Time ticked by painfully slowly in the jail cell. The crushing, continuous soundtrack of white noise, air conditioning and rain was echoing in Pacifica's head.
She was growing antsy. It gave her an increasingly unpleasant headache. The Northwest heir found herself getting painfully aware of every sense that she had.
Every creak of the wooden bench. Every tap, drip and splash of rain. Every hiss of the television's white noise. Every rumble of thunder. The droning, metallic whine of the air conditioning unit. Her heartbeat. Her breathing.
Was she having a panic attack? She couldn't be having a panic attack. She was Pacifica Northwest. She'd been in worse situations!
But the voice kept nagging her, that judgemental voice that sounded like pure, ancestral expectation.
You're in prison? How did it all go so wrong? How did you become such a terrible person so quickly? Only bad people end up here.
Pacifica was no dumb blonde there to toe a party line, but she was still a kid . A little rebellion was fine. But this? Prison? A life behind bars?
They couldn't do this. Could they? She was just a kid! But… They did it for Gideon. And Gideon didn't blow up a high street and mind wipe the mayor…
She had been proud. She had been so proud of how they tackled Gerron Street, but now…

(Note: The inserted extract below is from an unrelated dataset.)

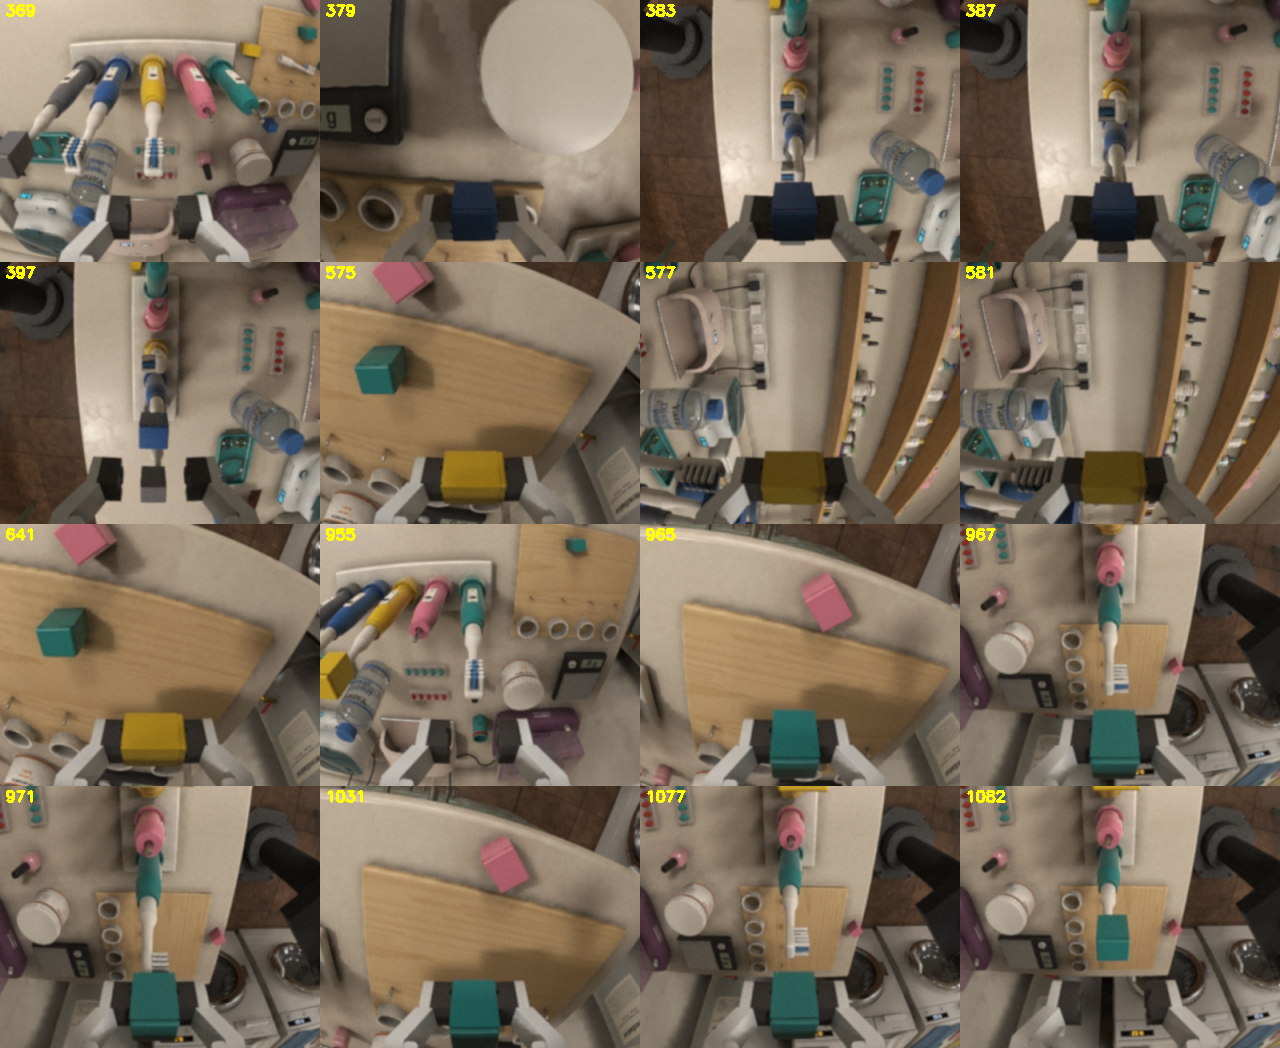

She moistened her lips, looked to her boyfriend and, finally, spoke up. "Dipper, do you think we… got things wrong?"
Dipper blinked and turned to Pacifica. "What do you mean?"
"You gotta admit, we kinda - we kinda hit things like a sledgehammer." Pacifica huffed. "We see something weird and we like, just, storm in?"
He stood up and sat next to her on the splintered wooden bench, putting an arm firmly around his girlfriend. "Hey. We do what we think is right."
"But what if we were wrong?"
"Then I don't wanna be right."
The worried, downtrodden and still distinctly panicked socialite gazed at him, her blue eyes widening. "But Dipper…what if we go to prison? Like, real prison?"
"Then we'll break out."
She snorted and shoved him with a brave smile. It didn't do much to mask the tears in her eyes.
"Hey, I'm just saying, it can't be that difficult!" Dipper laughed, shoving her back. He opted not to raise attention to her crying. "Grunkle Stan has gotten out of eight prisons in six different counties."
"The kid's right." Stan grinned - though it was blatant mock confidence. "No prison on Earth can hold Stanley Pines. I guarantee we'll be walkin' outta here high and dry in no time."
"We got a bailout!" Blubs shouted as he walked into the holding area, his keys jingling.
"Ha! See, whadya know?" Stan beamed. "We're outta here! And I didn't even have to dig a hole into a sewer main!"
Their jubilation quickly disappeared as Preston and Priscilla walked in behind the sheriff.
Blubs looked crestfallen as Preston stood there, his shoulders back, his nose lifted, his eyes glaring down at Pacifica and Dipper in disapproval. The disdain from the man was tangible. It only hardened further when Pacifica, rather than cowering, glared back at him.
"We're taking you home." He said, firmly.
Pacifica wrinkled her nose and glowered at her estranged dad. "I'm not leaving."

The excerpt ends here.